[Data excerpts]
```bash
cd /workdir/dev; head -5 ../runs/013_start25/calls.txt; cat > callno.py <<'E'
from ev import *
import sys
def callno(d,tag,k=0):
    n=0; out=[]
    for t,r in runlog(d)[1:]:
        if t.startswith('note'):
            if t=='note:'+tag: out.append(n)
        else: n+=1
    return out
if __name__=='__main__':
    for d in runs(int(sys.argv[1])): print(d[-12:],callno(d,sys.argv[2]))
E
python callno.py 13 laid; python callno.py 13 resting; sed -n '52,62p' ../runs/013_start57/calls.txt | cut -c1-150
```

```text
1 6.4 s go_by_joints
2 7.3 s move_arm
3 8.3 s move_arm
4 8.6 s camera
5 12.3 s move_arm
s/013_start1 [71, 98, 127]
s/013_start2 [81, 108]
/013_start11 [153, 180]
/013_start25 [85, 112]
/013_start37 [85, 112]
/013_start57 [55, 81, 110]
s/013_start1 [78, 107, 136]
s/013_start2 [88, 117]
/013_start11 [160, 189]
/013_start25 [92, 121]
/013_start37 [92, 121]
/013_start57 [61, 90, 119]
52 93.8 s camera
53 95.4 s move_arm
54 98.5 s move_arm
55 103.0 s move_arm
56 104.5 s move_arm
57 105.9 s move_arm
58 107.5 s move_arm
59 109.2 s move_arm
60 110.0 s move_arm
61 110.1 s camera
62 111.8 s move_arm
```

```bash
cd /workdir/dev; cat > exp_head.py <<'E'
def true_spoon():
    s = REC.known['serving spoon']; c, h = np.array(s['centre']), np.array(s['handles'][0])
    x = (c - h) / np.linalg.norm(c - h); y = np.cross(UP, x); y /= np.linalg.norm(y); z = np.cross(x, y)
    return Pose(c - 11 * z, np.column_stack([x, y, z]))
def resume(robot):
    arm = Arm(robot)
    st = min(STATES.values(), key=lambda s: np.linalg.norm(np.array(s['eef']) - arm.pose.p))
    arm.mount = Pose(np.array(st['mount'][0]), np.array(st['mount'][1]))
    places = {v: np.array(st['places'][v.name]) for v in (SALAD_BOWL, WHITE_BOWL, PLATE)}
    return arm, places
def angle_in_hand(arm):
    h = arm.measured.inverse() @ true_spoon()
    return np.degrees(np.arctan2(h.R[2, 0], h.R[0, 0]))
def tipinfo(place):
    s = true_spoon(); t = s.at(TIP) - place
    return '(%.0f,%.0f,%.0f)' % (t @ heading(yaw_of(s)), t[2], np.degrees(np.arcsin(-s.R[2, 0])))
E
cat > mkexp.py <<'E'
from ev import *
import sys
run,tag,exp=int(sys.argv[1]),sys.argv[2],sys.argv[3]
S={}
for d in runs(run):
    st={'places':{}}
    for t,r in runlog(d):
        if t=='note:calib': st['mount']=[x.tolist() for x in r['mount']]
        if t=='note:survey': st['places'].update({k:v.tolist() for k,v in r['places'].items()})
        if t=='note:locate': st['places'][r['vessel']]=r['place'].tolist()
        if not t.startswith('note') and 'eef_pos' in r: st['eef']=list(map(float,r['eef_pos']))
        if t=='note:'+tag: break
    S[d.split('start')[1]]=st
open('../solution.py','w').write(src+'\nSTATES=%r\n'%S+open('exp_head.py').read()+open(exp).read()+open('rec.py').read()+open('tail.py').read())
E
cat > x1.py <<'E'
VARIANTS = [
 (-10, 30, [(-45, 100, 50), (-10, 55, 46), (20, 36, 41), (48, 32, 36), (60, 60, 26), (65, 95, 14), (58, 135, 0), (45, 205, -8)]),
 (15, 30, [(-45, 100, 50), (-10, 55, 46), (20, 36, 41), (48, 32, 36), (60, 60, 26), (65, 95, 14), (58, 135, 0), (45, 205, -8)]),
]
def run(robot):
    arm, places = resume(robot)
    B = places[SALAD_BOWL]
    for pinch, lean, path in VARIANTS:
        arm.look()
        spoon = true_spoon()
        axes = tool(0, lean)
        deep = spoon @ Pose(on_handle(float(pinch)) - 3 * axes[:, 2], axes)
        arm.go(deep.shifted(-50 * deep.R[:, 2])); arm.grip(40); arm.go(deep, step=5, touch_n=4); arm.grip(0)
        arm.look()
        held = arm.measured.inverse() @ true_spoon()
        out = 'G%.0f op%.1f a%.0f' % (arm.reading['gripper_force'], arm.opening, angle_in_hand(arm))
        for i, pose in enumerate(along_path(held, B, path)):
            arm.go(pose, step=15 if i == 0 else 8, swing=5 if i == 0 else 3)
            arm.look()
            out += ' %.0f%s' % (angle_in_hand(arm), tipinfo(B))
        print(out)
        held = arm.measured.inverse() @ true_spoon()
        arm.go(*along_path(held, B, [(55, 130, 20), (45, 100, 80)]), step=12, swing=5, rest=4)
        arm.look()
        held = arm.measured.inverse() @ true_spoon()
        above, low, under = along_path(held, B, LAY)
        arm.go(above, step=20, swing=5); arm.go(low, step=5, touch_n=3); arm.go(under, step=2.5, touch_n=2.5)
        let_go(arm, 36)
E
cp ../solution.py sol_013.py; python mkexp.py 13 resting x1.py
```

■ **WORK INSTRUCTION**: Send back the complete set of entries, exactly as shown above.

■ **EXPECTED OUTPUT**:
```bash
cd /workdir/dev; head -5 ../runs/013_start25/calls.txt; cat > callno.py <<'E'
from ev import *
import sys
def callno(d,tag,k=0):
    n=0; out=[]
    for t,r in runlog(d)[1:]:
        if t.startswith('note'):
            if t=='note:'+tag: out.append(n)
        else: n+=1
    return out
if __name__=='__main__':
    for d in runs(int(sys.argv[1])): print(d[-12:],callno(d,sys.argv[2]))
E
python callno.py 13 laid; python callno.py 13 resting; sed -n '52,62p' ../runs/013_start57/calls.txt | cut -c1-150
```

```text
1 6.4 s go_by_joints
2 7.3 s move_arm
3 8.3 s move_arm
4 8.6 s camera
5 12.3 s move_arm
s/013_start1 [71, 98, 127]
s/013_start2 [81, 108]
/013_start11 [153, 180]
/013_start25 [85, 112]
/013_start37 [85, 112]
/013_start57 [55, 81, 110]
s/013_start1 [78, 107, 136]
s/013_start2 [88, 117]
/013_start11 [160, 189]
/013_start25 [92, 121]
/013_start37 [92, 121]
/013_start57 [61, 90, 119]
52 93.8 s camera
53 95.4 s move_arm
54 98.5 s move_arm
55 103.0 s move_arm
56 104.5 s move_arm
57 105.9 s move_arm
58 107.5 s move_arm
59 109.2 s move_arm
60 110.0 s move_arm
61 110.1 s camera
62 111.8 s move_arm
```

```bash
cd /workdir/dev; cat > exp_head.py <<'E'
def true_spoon():
    s = REC.known['serving spoon']; c, h = np.array(s['centre']), np.array(s['handles'][0])
    x = (c - h) / np.linalg.norm(c - h); y = np.cross(UP, x); y /= np.linalg.norm(y); z = np.cross(x, y)
    return Pose(c - 11 * z, np.column_stack([x, y, z]))
def resume(robot):
    arm = Arm(robot)
    st = min(STATES.values(), key=lambda s: np.linalg.norm(np.array(s['eef']) - arm.pose.p))
    arm.mount = Pose(np.array(st['mount'][0]), np.array(st['mount'][1]))
    places = {v: np.array(st['places'][v.name]) for v in (SALAD_BOWL, WHITE_BOWL, PLATE)}
    return arm, places
def angle_in_hand(arm):
    h = arm.measured.inverse() @ true_spoon()
    return np.degrees(np.arctan2(h.R[2, 0], h.R[0, 0]))
def tipinfo(place):
    s = true_spoon(); t = s.at(TIP) - place
    return '(%.0f,%.0f,%.0f)' % (t @ heading(yaw_of(s)), t[2], np.degrees(np.arcsin(-s.R[2, 0])))
E
cat > mkexp.py <<'E'
from ev import *
import sys
run,tag,exp=int(sys.argv[1]),sys.argv[2],sys.argv[3]
S={}
for d in runs(run):
    st={'places':{}}
    for t,r in runlog(d):
        if t=='note:calib': st['mount']=[x.tolist() for x in r['mount']]
        if t=='note:survey': st['places'].update({k:v.tolist() for k,v in r['places'].items()})
        if t=='note:locate': st['places'][r['vessel']]=r['place'].tolist()
        if not t.startswith('note') and 'eef_pos' in r: st['eef']=list(map(float,r['eef_pos']))
        if t=='note:'+tag: break
    S[d.split('start')[1]]=st
open('../solution.py','w').write(src+'\nSTATES=%r\n'%S+open('exp_head.py').read()+open(exp).read()+open('rec.py').read()+open('tail.py').read())
E
cat > x1.py <<'E'
VARIANTS = [
 (-10, 30, [(-45, 100, 50), (-10, 55, 46), (20, 36, 41), (48, 32, 36), (60, 60, 26), (65, 95, 14), (58, 135, 0), (45, 205, -8)]),
 (15, 30, [(-45, 100, 50), (-10, 55, 46), (20, 36, 41), (48, 32, 36), (60, 60, 26), (65, 95, 14), (58, 135, 0), (45, 205, -8)]),
]
def run(robot):
    arm, places = resume(robot)
    B = places[SALAD_BOWL]
    for pinch, lean, path in VARIANTS:
        arm.look()
        spoon = true_spoon()
        axes = tool(0, lean)
        deep = spoon @ Pose(on_handle(float(pinch)) - 3 * axes[:, 2], axes)
        arm.go(deep.shifted(-50 * deep.R[:, 2])); arm.grip(40); arm.go(deep, step=5, touch_n=4); arm.grip(0)
        arm.look()
        held = arm.measured.inverse() @ true_spoon()
        out = 'G%.0f op%.1f a%.0f' % (arm.reading['gripper_force'], arm.opening, angle_in_hand(arm))
        for i, pose in enumerate(along_path(held, B, path)):
            arm.go(pose, step=15 if i == 0 else 8, swing=5 if i == 0 else 3)
            arm.look()
            out += ' %.0f%s' % (angle_in_hand(arm), tipinfo(B))
        print(out)
        held = arm.measured.inverse() @ true_spoon()
        arm.go(*along_path(held, B, [(55, 130, 20), (45, 100, 80)]), step=12, swing=5, rest=4)
        arm.look()
        held = arm.measured.inverse() @ true_spoon()
        above, low, under = along_path(held, B, LAY)
        arm.go(above, step=20, swing=5); arm.go(low, step=5, touch_n=3); arm.go(under, step=2.5, touch_n=2.5)
        let_go(arm, 36)
E
cp ../solution.py sol_013.py; python mkexp.py 13 resting x1.py
```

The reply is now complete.